Dando continuidade em mais um ano de trabalho, a revista História em Reflexão (REHR) traz novos debates acadêmicos para o campo da História e Historiografia. Com muita satisfação o conselho editorial e consultivo apresenta, a você leitor e pesquisador da área, a IX edição da revista com seu dossiê “História Política e Política na História”. Referente ao período de janeiro-junho de 2011, a mais nova edição vem oferecer um panorama sobre a pesquisa histórica no Brasil, sobretudo em Mato Grosso do Sul e região, tendo como principal foco a aproximação entre academia e sociedade.

A fim de incentivar a produção acadêmica sobre a História em diversos sentidos, o objetivo da revista é oferecer subsídios básicos para futuras pesquisas na área, bem como oportunizar aos profissionais da História o acesso a debates acadêmicos atuais. Como um instrumento importante de divulgação do saber científico, a revista evidencia produções relevantes que podem servir de complementação aos temas trabalhados pelos docentes, tanto no que diz respeito ao ensino básico quanto à graduação.

A temática do dossiê dessa edição, foi escolhida de modo que respeitasse a discussão sobre a transformação na maneira de se pensar a política na História, em conseqüência do processo de reorientação metodológica de escrita. O dossiê História Política e Política na História, têm como proposta colaborar com os estudos sobre a postura teórica e metodológica que envolve as pesquisas a respeito do tema, bem como o intuito de oferecer novas e surpreendentes narrativas históricas, frutos de pesquisas realizadas em âmbito da graduação e pós-graduação. São Histórias que relatam os modos de vida dos sujeitos, em uma incessante busca pela sobrevivência que manifestam suas razões: social, cultural e política. Marcam um terreno de dissonâncias e harmonias, em que os sujeitos são levados a buscarem diversas formas de adaptações e resistências, nem sempre pacíficas, para a convivência social.

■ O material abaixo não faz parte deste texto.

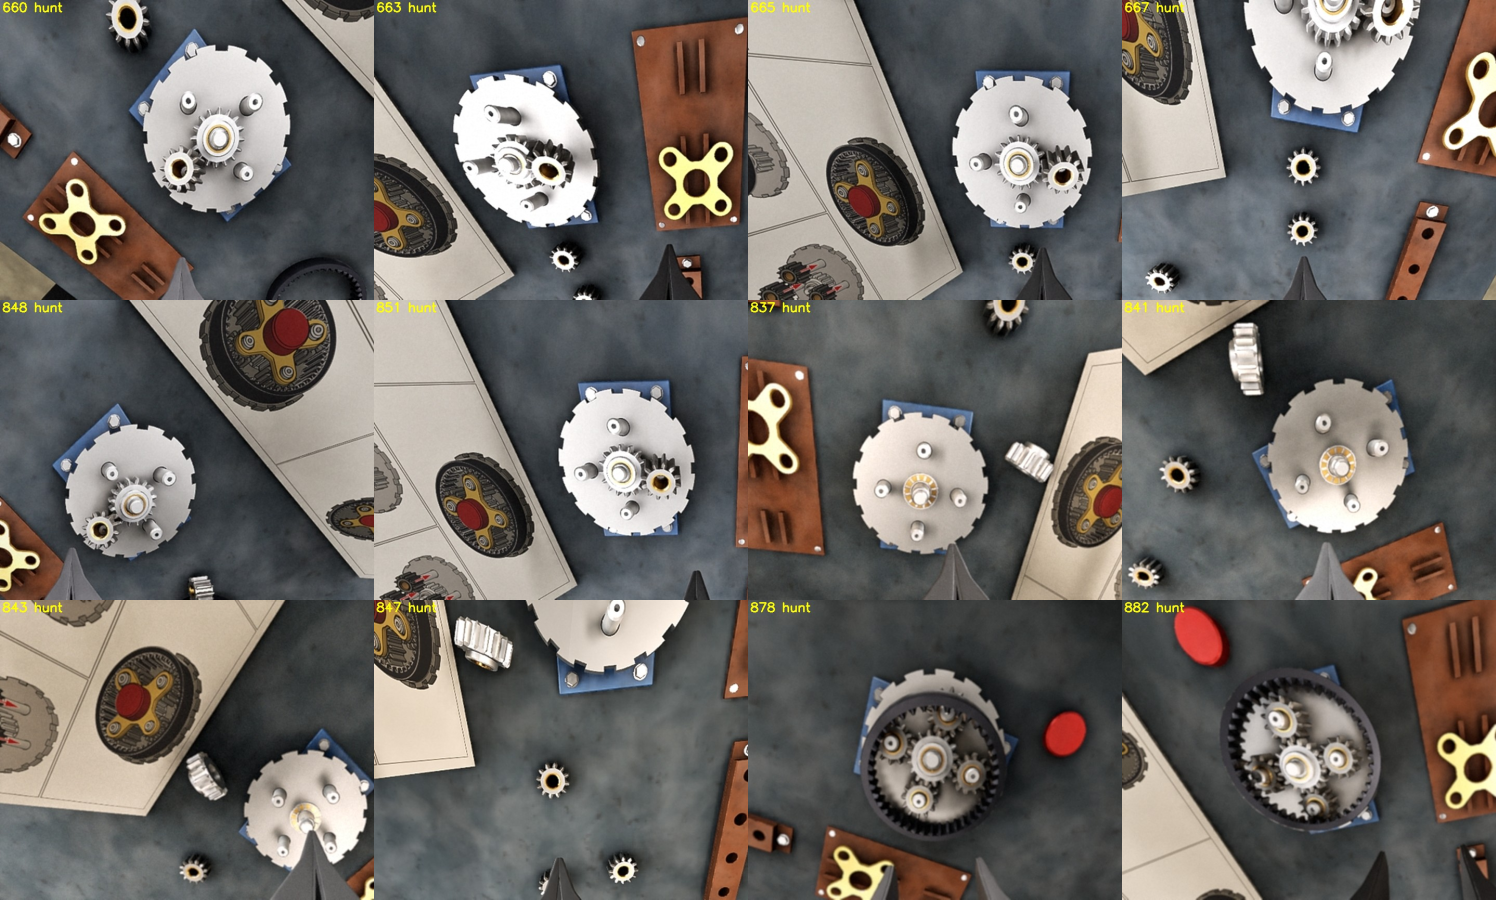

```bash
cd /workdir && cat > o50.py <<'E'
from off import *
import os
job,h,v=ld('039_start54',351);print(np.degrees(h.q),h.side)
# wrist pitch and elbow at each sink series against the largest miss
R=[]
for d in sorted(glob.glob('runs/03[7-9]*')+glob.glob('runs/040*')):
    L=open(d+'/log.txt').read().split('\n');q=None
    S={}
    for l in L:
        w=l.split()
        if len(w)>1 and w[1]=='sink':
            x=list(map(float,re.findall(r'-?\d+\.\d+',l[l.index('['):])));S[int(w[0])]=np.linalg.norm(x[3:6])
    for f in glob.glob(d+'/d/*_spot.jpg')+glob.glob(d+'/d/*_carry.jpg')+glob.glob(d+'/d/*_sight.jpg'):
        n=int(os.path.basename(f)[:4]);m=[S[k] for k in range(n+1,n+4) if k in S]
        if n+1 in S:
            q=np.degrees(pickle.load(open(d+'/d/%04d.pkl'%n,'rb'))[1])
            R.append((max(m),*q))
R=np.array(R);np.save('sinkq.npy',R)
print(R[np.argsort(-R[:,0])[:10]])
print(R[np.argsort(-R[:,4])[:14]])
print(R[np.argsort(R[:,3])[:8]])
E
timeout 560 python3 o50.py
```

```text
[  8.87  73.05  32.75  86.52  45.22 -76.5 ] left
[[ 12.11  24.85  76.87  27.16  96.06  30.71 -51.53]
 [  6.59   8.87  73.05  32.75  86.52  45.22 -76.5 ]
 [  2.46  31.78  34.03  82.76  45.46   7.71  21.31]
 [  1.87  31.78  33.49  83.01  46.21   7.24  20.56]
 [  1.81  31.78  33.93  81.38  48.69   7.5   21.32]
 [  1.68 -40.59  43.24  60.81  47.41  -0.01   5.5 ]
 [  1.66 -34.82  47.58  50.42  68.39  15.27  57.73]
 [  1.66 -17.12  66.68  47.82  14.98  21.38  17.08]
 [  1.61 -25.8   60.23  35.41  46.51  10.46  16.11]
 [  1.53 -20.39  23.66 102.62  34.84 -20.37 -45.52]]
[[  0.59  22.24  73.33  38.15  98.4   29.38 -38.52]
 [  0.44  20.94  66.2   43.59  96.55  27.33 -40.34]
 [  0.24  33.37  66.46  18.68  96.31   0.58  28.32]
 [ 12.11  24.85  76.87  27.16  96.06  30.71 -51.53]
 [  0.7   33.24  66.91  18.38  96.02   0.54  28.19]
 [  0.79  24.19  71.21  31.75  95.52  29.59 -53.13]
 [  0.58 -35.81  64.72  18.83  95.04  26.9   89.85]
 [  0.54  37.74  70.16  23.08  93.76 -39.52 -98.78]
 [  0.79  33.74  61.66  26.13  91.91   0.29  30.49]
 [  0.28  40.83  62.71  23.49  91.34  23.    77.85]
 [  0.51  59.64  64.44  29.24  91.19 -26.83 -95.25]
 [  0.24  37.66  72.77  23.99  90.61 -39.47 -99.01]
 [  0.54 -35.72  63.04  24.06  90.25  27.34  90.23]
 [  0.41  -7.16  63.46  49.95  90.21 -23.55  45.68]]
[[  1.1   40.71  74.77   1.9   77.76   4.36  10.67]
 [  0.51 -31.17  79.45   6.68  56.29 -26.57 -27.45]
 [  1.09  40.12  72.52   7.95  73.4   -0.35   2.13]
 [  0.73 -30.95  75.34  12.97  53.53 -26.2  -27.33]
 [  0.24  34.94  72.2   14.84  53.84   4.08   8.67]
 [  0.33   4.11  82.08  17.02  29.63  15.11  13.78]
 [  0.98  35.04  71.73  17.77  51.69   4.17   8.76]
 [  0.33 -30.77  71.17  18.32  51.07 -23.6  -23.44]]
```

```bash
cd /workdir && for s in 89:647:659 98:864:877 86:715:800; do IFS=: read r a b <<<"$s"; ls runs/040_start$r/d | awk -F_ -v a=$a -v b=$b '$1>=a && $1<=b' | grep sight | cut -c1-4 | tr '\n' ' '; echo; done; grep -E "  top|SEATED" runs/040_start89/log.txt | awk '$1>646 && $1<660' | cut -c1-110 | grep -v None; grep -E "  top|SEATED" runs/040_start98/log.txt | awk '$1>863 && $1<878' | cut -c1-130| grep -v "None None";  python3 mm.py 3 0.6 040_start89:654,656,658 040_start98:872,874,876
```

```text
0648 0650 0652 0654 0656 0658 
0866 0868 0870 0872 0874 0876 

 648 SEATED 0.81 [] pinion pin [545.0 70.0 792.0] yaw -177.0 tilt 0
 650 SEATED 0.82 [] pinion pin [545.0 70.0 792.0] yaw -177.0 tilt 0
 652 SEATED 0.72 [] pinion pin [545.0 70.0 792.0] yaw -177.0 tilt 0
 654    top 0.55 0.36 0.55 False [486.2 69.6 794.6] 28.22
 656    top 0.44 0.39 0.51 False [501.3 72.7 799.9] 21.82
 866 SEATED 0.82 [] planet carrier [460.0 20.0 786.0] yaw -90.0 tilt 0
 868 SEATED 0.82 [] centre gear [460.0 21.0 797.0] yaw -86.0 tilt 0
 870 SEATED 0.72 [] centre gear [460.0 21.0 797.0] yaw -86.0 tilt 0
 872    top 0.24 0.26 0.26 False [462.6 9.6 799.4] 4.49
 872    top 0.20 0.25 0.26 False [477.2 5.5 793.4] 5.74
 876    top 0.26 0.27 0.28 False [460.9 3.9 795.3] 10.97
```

Uma série de desdobramentos – sociais, políticos, filosóficos e culturais –, permitiu repensar a escrita da História. Uma dinâmica diferenciada em seu processo de produção, fez brotar novos questionamentos para sua composição. Desde a segunda década do século XX, a preocupação com a escrita da História marcou época no cenário da produção do conhecimento histórico. Nesse movimento, segundo Peter Burke, se firmou uma historiografia comprometida com o combate aos ídolos da História, qual seja: o ídolo político, individual e cronológico. Michelet e Burckhardt, antes da atuação da escola dos annales, criticavam o historicismo alemão de Ranke, fornecendo, em certa medida, a base para a fundação da corrente historiográfica dos annales.

A crítica a História Política, direcionada por Marc Bloch e outros estudiosos de sua época, desenvolveu, portanto, uma postura diferenciada diante da análise do passado. Vale dizer que o empenho desses intelectuais, na luta por uma História problema, desconsiderava a forma como foi conduzida a produção do conhecimento histórico, que entendia a sociedade a partir dos grandes eventos. Os personagens que ganharam vulto na História, eram tidos como figuras representativas de uma complexa teia de relações sociais. Deixada de lado, a camada considerada inferior da sociedade, homens e mulheres comuns, na grande maioria dos estudos históricos de até então, não faziam parte do movimento social. As grandes batalhas, os grandes feitos, eram apontados como parte da supremacia intelectual dos dirigentes do poder, criando assim uma espécie de representação benéfica do sistema política de cada governante. Dessa forma, a História Política se estabelecia com primazia na análise historiográfica, a serviço da criação dos Estados Nacionais a partir do Século XVIII.

Assim, a História era vista como ciência que analisava os processos políticos de uma nação, reino, ou mesmo de uma determinada região. Na ousada frase vitoriana de Sir Jhon Seeley, catedrático de História em Cambridge, “História é a política passada: política é a História presente”. Isso significava para o historiador contar a história apenas das vestes dos reis e não dos camponeses, tão pouco da participação das pessoas comuns em processos históricos, que foram palco de profundas transformações na sociedade ocidental.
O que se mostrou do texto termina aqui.